Eric Feltrin soutient sa thèse le 10/04/2019 à 10:00.
Lieu : amphi 202, Bâtiment W1), Ecole Centrale de Lyon (Ecully).
Title:
Analysis of noise of a buck converter on analog IPs integrated in a SoC and development of minimization techniques
Jury :
Rapporteurs : Marie-Minerve Louerat - Aleksandar Prodic
Examinateurs : Françoise Paladian - Etienne Sicard
Encadrement : Christian Vollaire, Bruno Allard
Invité : Jose Cobos
Abstract :
The micro-controller market is undergoing changes and is expected to grow quickly promoted by the Internet-of-Things (IoT) development. Calculation capability, connectivity, analog performances and power efficiency are key enablers.
Power management unit is co-integrated with the micro-controller so that only few off-chip passive components are necessary. The embedded power management unit must deliver the micro-controller input voltage along with the power demand which increases with the computation capability. The chosen architecture has to optimize the efficiency in high and low power mode but without impacting analog performance of sensitive IPs.

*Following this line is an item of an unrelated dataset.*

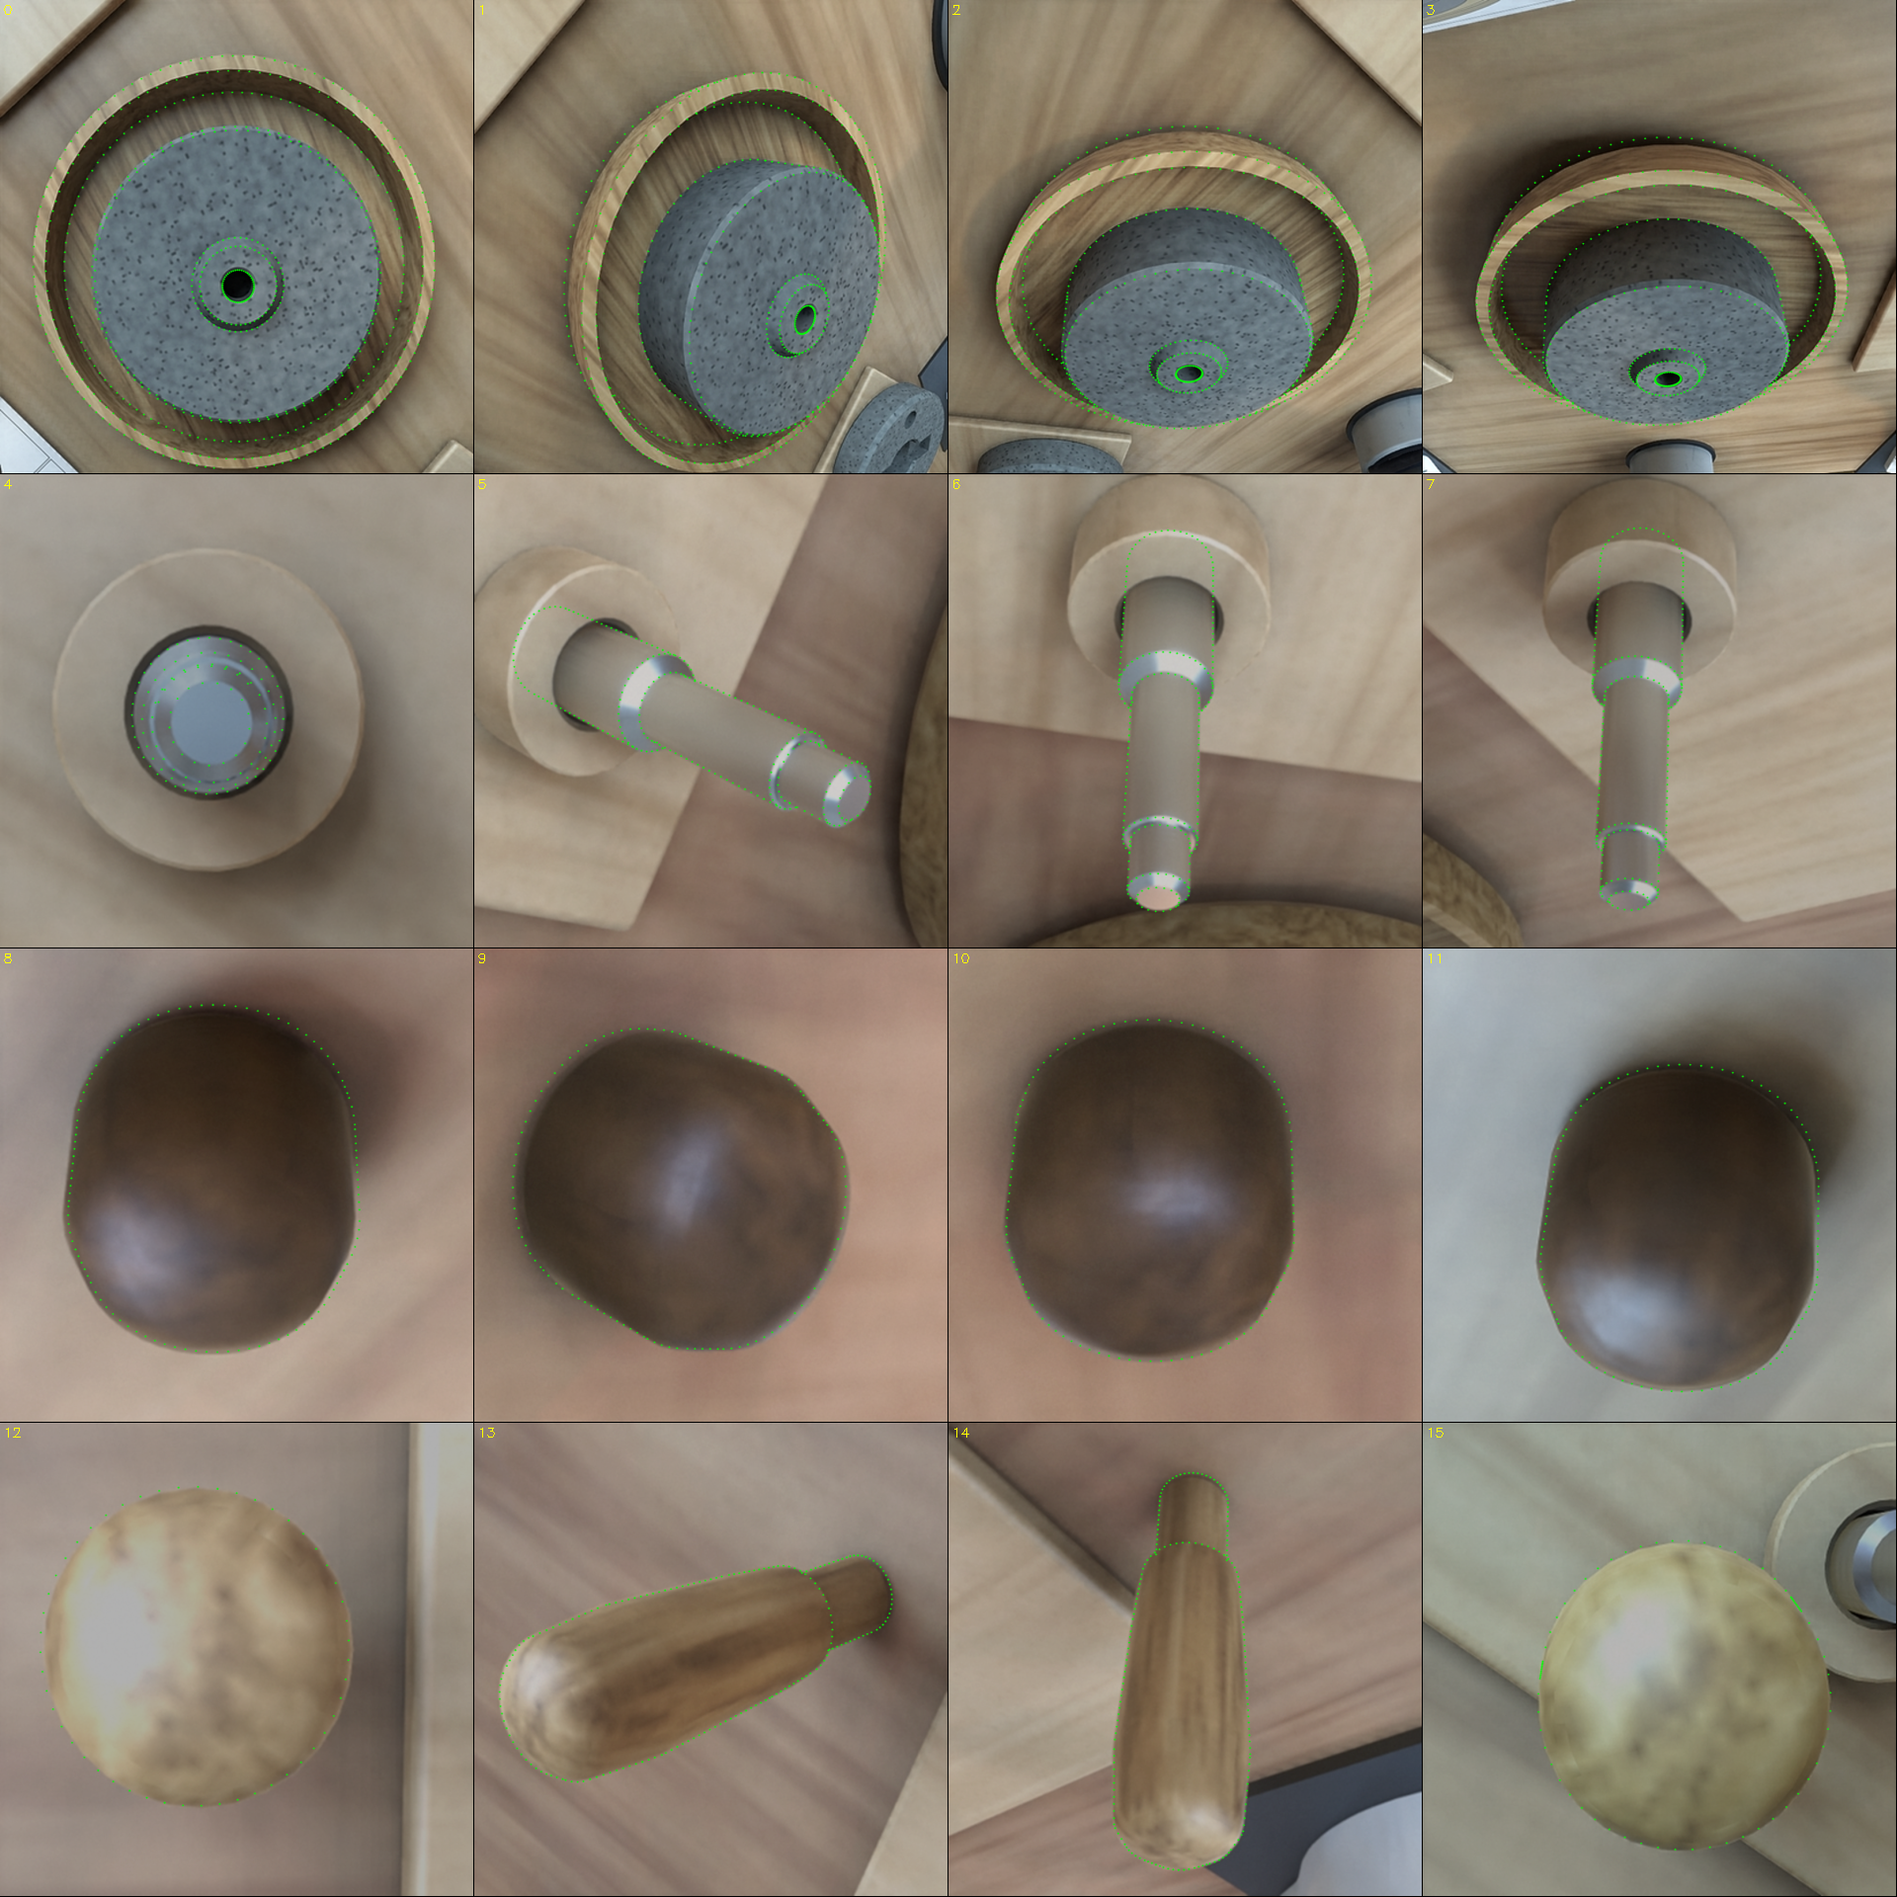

The active part of an inductive buck converter is integrated but some switching noise is observed that severely impact analog IPs.
The objective of this work is the analysis the noise generation from the power stage and its propagation in the SoC.
The generation model is constituted of a RLC equivalent circuits in each state of the power stage. The R, L and C expressions are detailed depending on physical parasitic components. These models permit to understand noise mechanisms and to give an estimation of the noise amplitude and frequency resonance. The models show the degrees of freedom to manage the noise signature.
The whole system, i.e. the electronic board, the package and the chip, is modeled to extract the system-level propagation path between the buck converter and sensitive IPs.
These models are verified by measurement on a test vehicle.
Finally three solutions are presented to reduce the buck converter noise impact: two changes in the power stage architecture to reduce noise generation and one modification of the top routing of the power delivery network to improve isolation between parts of the circuit regarding noise susceptibility.
The thesis contributes an original methodology to build the missing models at system-level regarding noise generation and propagation from the switching power supply. Knowledge has been acquired, experimentally verified and supported by the design of a demonstrator (to be tested).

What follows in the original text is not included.